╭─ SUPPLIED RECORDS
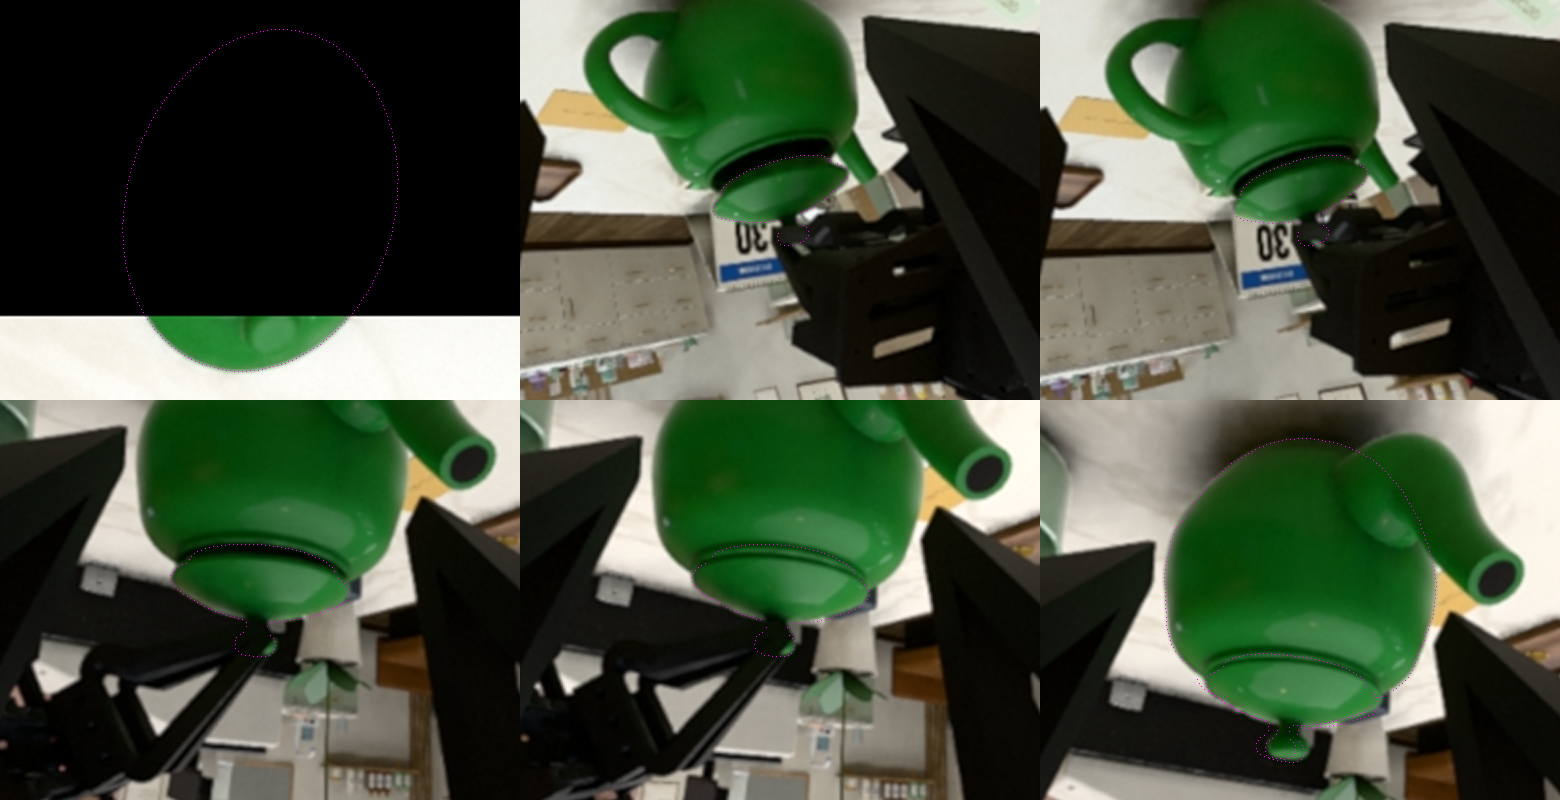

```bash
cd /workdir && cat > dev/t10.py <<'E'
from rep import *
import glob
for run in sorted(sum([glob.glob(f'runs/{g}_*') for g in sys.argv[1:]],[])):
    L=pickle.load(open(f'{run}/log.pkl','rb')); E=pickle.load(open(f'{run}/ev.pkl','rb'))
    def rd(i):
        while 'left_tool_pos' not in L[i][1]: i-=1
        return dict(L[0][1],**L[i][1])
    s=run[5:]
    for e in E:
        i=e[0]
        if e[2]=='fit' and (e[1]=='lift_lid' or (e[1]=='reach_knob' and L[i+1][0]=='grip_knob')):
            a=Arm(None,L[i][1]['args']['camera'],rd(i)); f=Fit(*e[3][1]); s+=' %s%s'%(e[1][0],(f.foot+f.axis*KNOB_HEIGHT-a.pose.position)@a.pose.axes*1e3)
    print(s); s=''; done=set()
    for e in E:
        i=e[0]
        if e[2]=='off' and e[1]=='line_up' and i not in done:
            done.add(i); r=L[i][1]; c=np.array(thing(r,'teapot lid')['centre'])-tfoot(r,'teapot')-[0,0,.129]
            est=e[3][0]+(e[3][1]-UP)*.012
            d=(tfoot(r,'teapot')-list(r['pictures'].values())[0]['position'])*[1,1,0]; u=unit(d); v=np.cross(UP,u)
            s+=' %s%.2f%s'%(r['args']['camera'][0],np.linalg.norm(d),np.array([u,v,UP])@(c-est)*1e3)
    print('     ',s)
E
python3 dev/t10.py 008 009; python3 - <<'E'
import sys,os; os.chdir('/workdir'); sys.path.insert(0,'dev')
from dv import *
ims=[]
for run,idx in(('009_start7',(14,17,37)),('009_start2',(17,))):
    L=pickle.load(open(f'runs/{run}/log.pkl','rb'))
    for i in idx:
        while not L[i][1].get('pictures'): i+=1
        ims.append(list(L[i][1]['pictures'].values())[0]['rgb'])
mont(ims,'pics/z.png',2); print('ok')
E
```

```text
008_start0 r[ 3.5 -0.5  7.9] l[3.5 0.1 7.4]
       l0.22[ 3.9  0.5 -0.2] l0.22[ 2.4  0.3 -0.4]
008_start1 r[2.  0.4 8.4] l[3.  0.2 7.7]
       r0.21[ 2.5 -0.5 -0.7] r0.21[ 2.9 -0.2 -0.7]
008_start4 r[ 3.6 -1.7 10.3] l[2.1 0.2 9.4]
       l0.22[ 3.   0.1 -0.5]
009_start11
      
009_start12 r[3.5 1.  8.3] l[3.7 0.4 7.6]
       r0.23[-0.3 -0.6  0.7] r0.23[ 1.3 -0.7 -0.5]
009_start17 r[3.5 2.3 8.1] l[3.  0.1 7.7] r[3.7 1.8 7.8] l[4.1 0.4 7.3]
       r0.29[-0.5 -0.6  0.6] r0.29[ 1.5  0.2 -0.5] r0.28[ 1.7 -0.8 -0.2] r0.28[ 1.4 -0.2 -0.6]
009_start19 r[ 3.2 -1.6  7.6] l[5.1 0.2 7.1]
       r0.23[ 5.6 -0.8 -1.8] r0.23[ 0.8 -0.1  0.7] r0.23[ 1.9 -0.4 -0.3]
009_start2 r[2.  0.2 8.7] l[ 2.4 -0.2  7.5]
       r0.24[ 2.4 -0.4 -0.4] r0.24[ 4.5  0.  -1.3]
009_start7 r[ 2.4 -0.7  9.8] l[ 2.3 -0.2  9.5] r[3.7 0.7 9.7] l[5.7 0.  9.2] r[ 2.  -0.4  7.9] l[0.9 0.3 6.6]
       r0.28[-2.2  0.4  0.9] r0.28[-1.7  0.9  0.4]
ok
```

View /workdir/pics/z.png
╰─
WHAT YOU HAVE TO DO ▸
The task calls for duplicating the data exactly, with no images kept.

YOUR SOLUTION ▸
```bash
cd /workdir && cat > dev/t10.py <<'E'
from rep import *
import glob
for run in sorted(sum([glob.glob(f'runs/{g}_*') for g in sys.argv[1:]],[])):
    L=pickle.load(open(f'{run}/log.pkl','rb')); E=pickle.load(open(f'{run}/ev.pkl','rb'))
    def rd(i):
        while 'left_tool_pos' not in L[i][1]: i-=1
        return dict(L[0][1],**L[i][1])
    s=run[5:]
    for e in E:
        i=e[0]
        if e[2]=='fit' and (e[1]=='lift_lid' or (e[1]=='reach_knob' and L[i+1][0]=='grip_knob')):
            a=Arm(None,L[i][1]['args']['camera'],rd(i)); f=Fit(*e[3][1]); s+=' %s%s'%(e[1][0],(f.foot+f.axis*KNOB_HEIGHT-a.pose.position)@a.pose.axes*1e3)
    print(s); s=''; done=set()
    for e in E:
        i=e[0]
        if e[2]=='off' and e[1]=='line_up' and i not in done:
            done.add(i); r=L[i][1]; c=np.array(thing(r,'teapot lid')['centre'])-tfoot(r,'teapot')-[0,0,.129]
            est=e[3][0]+(e[3][1]-UP)*.012
            d=(tfoot(r,'teapot')-list(r['pictures'].values())[0]['position'])*[1,1,0]; u=unit(d); v=np.cross(UP,u)
            s+=' %s%.2f%s'%(r['args']['camera'][0],np.linalg.norm(d),np.array([u,v,UP])@(c-est)*1e3)
    print('     ',s)
E
python3 dev/t10.py 008 009; python3 - <<'E'
import sys,os; os.chdir('/workdir'); sys.path.insert(0,'dev')
from dv import *
ims=[]
for run,idx in(('009_start7',(14,17,37)),('009_start2',(17,))):
    L=pickle.load(open(f'runs/{run}/log.pkl','rb'))
    for i in idx:
        while not L[i][1].get('pictures'): i+=1
        ims.append(list(L[i][1]['pictures'].values())[0]['rgb'])
mont(ims,'pics/z.png',2); print('ok')
E
```

```text
008_start0 r[ 3.5 -0.5  7.9] l[3.5 0.1 7.4]
       l0.22[ 3.9  0.5 -0.2] l0.22[ 2.4  0.3 -0.4]
008_start1 r[2.  0.4 8.4] l[3.  0.2 7.7]
       r0.21[ 2.5 -0.5 -0.7] r0.21[ 2.9 -0.2 -0.7]
008_start4 r[ 3.6 -1.7 10.3] l[2.1 0.2 9.4]
       l0.22[ 3.   0.1 -0.5]
009_start11
      
009_start12 r[3.5 1.  8.3] l[3.7 0.4 7.6]
       r0.23[-0.3 -0.6  0.7] r0.23[ 1.3 -0.7 -0.5]
009_start17 r[3.5 2.3 8.1] l[3.  0.1 7.7] r[3.7 1.8 7.8] l[4.1 0.4 7.3]
       r0.29[-0.5 -0.6  0.6] r0.29[ 1.5  0.2 -0.5] r0.28[ 1.7 -0.8 -0.2] r0.28[ 1.4 -0.2 -0.6]
009_start19 r[ 3.2 -1.6  7.6] l[5.1 0.2 7.1]
       r0.23[ 5.6 -0.8 -1.8] r0.23[ 0.8 -0.1  0.7] r0.23[ 1.9 -0.4 -0.3]
009_start2 r[2.  0.2 8.7] l[ 2.4 -0.2  7.5]
       r0.24[ 2.4 -0.4 -0.4] r0.24[ 4.5  0.  -1.3]
009_start7 r[ 2.4 -0.7  9.8] l[ 2.3 -0.2  9.5] r[3.7 0.7 9.7] l[5.7 0.  9.2] r[ 2.  -0.4  7.9] l[0.9 0.3 6.6]
       r0.28[-2.2  0.4  0.9] r0.28[-1.7  0.9  0.4]
ok
```

View /workdir/pics/z.png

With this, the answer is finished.